= Rod Beattie =

Canadian actor

Rod Beattie (born 1948) is a Canadian actor who has been active in Canadian theatre for over 50 years. He is best known for performing the Wingfield Series of plays by Dan Needles. In these plays Beattie plays all the characters, employing changes in voice or facial expression to denote which character he is playing. He has appeared in productions of these plays across Canada and on TV, and in 1991-1992 he won the Dora Mavor Moore Award for best actor in leading role for his performances in the first three Wingfield plays.
The plays are directed by his brother Douglas Beattie. The Beatties and the Needles had cottages near each other in the area where the fictitious Wingfield Farm is located.

==Career==
Beattie has appeared at the Stratford Festival for 16 seasons over the course of 45 years. He has appeared in productions outside Stratford including: The Loveliest and Sylvia in Victoria, The Crucible and Blessings in Disguise in Manitoba, Oleanna at the National Arts Centre opposite Sandra Oh, and Love Letters opposite his then-wife Martha Henry in an Ontario tour. Beattie has a flair for the comic and usually plays the antihero in the comic subplot in Shakespearean productions at Stratford. He is also cast often as the fop or the fool. In his younger days he played the protagonist in Shakespearean plays including Hamlet at Hart House.

Beattie also appeared in the movie The Wars.

On January 14, 2010, the opening night performance of Wingfield Lost and Found at the Citadel Theatre in Edmonton, Alberta was Beattie's 4,000th performance of a Wingfield play in a little over twenty-five years.

From the Orange Hall in Rosemont, Ontario (August 1984) to Edmonton (January 2010), with opening nights in 1985 (Letter from Wingfield Farm), in 1987 (Wingfield's Progress), in 1990 (Wingfield's Folly), in 1997 (Wingfield Unbound), in 2001 (Wingfield on Ice), in 2005 (Wingfield's Inferno) and in 2009 (Wingfield Lost and Found), Beattie has performed across Canada in most major regional theatres, including Victoria's Belfry, the Vancouver Playhouse, Edmonton's Citadel Theatre, Theatre Calgary, the Globe Theatre (Regina), the Manitoba Theatre Centre in Winnipeg, the Grand Theatre in London, the Stratford Festival, Theatre Aquarius in Hamilton, the Royal Alexandra Theatre and Canadian Stage Company in Toronto, Theatre New Brunswick in Fredericton, and Neptune Theatre in Halifax, as well as hundreds of smaller venues.

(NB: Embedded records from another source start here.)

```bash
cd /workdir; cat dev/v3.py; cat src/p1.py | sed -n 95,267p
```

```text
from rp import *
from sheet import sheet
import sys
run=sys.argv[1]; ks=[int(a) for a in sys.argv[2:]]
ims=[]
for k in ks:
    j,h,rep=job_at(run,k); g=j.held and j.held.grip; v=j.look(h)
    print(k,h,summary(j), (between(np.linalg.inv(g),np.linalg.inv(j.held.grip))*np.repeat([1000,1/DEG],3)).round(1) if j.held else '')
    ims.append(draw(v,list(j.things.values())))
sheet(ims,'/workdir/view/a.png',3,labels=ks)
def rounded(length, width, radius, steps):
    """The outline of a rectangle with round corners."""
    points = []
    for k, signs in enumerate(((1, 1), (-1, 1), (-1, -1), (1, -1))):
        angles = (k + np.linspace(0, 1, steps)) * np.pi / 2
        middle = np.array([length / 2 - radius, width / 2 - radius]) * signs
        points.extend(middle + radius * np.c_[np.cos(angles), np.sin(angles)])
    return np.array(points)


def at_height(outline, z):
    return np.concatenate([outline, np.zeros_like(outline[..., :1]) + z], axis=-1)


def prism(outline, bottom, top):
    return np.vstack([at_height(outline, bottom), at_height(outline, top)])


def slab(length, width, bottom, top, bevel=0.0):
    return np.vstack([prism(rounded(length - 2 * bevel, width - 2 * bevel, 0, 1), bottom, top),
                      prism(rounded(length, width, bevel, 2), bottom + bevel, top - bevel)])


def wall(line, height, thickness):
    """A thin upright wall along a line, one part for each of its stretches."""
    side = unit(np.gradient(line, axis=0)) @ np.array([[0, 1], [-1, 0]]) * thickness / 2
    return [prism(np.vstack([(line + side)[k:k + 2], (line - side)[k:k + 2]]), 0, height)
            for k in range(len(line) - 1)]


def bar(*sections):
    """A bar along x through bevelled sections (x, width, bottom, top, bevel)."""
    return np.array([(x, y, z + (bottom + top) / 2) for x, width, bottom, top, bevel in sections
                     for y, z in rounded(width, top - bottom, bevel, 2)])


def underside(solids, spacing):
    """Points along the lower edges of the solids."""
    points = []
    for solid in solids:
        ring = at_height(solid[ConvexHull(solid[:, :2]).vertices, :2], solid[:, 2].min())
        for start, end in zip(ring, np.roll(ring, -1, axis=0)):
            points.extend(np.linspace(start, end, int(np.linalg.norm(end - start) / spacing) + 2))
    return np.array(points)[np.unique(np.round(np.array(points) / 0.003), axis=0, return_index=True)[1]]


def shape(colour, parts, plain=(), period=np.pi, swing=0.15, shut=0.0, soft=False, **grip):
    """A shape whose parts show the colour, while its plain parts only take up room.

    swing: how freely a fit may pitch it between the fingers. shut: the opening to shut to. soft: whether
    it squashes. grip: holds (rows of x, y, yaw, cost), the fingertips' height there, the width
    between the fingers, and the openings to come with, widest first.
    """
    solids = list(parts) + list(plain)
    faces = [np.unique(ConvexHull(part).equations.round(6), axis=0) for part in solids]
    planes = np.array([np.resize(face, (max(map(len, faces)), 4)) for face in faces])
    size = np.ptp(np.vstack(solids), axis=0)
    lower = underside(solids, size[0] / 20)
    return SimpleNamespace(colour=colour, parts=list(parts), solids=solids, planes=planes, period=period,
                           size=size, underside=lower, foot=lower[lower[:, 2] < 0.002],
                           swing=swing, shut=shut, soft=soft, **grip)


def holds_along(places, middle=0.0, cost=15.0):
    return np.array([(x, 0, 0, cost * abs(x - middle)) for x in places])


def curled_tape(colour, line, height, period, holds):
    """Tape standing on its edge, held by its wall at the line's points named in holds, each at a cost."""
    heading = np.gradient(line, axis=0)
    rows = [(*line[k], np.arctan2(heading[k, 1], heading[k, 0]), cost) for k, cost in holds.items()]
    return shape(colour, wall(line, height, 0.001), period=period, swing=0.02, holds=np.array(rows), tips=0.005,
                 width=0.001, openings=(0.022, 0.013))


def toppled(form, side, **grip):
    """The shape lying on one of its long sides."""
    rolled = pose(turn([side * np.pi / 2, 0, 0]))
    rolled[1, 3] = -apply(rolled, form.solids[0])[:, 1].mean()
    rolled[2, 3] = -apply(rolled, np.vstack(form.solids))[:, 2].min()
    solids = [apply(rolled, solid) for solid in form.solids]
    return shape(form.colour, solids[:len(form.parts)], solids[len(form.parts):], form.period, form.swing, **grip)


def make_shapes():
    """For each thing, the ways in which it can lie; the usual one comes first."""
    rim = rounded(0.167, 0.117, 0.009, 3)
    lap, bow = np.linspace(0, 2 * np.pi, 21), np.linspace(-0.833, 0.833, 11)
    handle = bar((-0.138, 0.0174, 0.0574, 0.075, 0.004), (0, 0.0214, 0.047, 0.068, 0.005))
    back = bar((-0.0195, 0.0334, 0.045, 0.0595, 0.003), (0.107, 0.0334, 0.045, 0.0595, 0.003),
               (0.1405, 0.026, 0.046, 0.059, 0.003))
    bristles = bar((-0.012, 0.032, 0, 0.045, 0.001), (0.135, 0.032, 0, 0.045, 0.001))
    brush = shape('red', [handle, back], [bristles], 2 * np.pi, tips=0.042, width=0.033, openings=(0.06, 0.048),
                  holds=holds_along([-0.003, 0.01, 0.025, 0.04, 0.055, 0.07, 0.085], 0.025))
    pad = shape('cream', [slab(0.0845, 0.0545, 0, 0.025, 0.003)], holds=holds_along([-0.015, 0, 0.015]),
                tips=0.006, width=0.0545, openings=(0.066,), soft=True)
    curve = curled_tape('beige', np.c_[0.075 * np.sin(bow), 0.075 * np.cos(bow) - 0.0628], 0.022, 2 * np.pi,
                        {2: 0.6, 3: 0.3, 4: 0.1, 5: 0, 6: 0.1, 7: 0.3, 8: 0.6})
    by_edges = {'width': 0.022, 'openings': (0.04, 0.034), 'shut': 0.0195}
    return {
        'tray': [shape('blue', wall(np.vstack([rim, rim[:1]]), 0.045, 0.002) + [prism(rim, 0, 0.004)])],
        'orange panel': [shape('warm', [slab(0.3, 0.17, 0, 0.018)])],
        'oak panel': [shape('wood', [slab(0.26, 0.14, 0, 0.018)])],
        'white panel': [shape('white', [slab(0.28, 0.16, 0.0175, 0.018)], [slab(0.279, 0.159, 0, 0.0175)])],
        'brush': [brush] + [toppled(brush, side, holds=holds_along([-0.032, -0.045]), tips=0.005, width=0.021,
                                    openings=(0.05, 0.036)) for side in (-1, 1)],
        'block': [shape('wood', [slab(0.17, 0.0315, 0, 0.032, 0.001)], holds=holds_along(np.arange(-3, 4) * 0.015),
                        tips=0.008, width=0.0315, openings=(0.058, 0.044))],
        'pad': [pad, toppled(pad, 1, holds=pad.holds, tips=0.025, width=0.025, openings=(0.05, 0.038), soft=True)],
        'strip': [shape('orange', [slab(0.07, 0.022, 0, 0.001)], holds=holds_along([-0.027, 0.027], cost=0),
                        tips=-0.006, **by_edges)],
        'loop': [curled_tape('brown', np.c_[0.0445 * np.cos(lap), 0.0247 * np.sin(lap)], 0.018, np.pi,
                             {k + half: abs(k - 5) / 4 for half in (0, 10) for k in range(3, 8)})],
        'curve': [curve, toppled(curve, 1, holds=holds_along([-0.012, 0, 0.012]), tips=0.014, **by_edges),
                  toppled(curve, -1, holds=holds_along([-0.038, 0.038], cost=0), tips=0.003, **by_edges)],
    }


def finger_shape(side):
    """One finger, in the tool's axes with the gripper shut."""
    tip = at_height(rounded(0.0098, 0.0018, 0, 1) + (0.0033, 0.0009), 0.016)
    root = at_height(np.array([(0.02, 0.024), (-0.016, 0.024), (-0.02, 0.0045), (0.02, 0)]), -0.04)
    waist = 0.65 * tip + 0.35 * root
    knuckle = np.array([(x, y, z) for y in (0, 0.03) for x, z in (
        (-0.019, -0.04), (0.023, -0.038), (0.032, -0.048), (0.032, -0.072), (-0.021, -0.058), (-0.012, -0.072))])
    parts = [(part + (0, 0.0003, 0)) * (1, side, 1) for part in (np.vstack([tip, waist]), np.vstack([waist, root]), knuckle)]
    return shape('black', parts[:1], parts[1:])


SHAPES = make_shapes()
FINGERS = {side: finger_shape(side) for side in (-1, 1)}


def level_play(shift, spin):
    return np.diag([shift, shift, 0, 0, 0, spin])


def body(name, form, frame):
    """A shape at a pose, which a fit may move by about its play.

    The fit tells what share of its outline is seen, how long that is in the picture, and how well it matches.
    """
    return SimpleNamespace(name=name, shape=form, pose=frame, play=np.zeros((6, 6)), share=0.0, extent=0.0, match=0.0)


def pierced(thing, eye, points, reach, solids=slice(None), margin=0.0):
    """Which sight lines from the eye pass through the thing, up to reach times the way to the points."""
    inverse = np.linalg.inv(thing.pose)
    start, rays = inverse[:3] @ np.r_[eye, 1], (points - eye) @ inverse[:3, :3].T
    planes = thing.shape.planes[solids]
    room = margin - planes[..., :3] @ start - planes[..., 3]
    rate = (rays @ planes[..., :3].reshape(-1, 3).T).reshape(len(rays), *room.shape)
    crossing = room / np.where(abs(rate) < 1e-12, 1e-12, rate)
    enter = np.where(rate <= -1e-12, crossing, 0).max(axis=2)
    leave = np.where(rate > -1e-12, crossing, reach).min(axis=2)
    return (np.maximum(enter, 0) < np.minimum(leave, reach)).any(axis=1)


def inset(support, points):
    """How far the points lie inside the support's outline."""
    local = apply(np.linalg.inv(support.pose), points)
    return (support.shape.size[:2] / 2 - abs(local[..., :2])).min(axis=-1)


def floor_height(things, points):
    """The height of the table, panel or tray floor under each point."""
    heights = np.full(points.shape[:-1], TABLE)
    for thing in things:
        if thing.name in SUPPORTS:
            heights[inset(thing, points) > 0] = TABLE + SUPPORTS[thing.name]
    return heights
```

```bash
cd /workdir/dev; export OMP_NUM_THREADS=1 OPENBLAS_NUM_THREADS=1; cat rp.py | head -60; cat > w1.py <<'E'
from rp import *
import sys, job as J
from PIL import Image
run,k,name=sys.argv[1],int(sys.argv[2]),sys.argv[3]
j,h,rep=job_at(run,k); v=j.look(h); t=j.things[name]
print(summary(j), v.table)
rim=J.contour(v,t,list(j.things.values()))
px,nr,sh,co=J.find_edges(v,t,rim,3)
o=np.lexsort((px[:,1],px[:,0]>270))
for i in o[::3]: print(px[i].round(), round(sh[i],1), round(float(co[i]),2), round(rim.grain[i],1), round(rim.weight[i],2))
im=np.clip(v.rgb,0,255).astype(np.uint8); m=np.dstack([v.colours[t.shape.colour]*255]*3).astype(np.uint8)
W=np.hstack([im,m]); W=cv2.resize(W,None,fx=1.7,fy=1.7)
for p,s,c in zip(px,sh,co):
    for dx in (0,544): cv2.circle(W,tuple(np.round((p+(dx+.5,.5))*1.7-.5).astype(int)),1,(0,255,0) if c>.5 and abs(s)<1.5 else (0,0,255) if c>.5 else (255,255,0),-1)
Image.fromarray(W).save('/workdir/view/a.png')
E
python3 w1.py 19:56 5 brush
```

Beattie has also taken part in seasons at Cincinnati's Playhouse in the Park and the Asolo Theater in Sarasota, Florida. The first three Wingfield plays were broadcast on CBC Radio's Morningside; a TV version of Letter from Wingfield Farm (produced by Primedia Productions) won the 1991 Gemini (Canadian TV) Award for Best Performing Arts Program; and in November 1998, a series of thirty half-hour TV episodes, entitled Wingfield, produced by Norflicks Productions, made its CBC debut. The series currently airs on Bravo! Canada.

==Personal life==

Beattie was raised in Toronto, attending University of Toronto Schools and later the University of Toronto. He was married to Martha Henry in 1990; although they later separated, they remained married until Henry's death in 2021. He has since married arts administrator Patricia McKinna.

==Recognition==
Beattie has won three best actor awards for his stage performances in the Wingfield plays: a Sterling in 1988 (Edmonton, Alberta), a Dora in 1992 (Toronto), and a Critics' Award in 1995 (Sarasota). He is a member of the Order of Canada.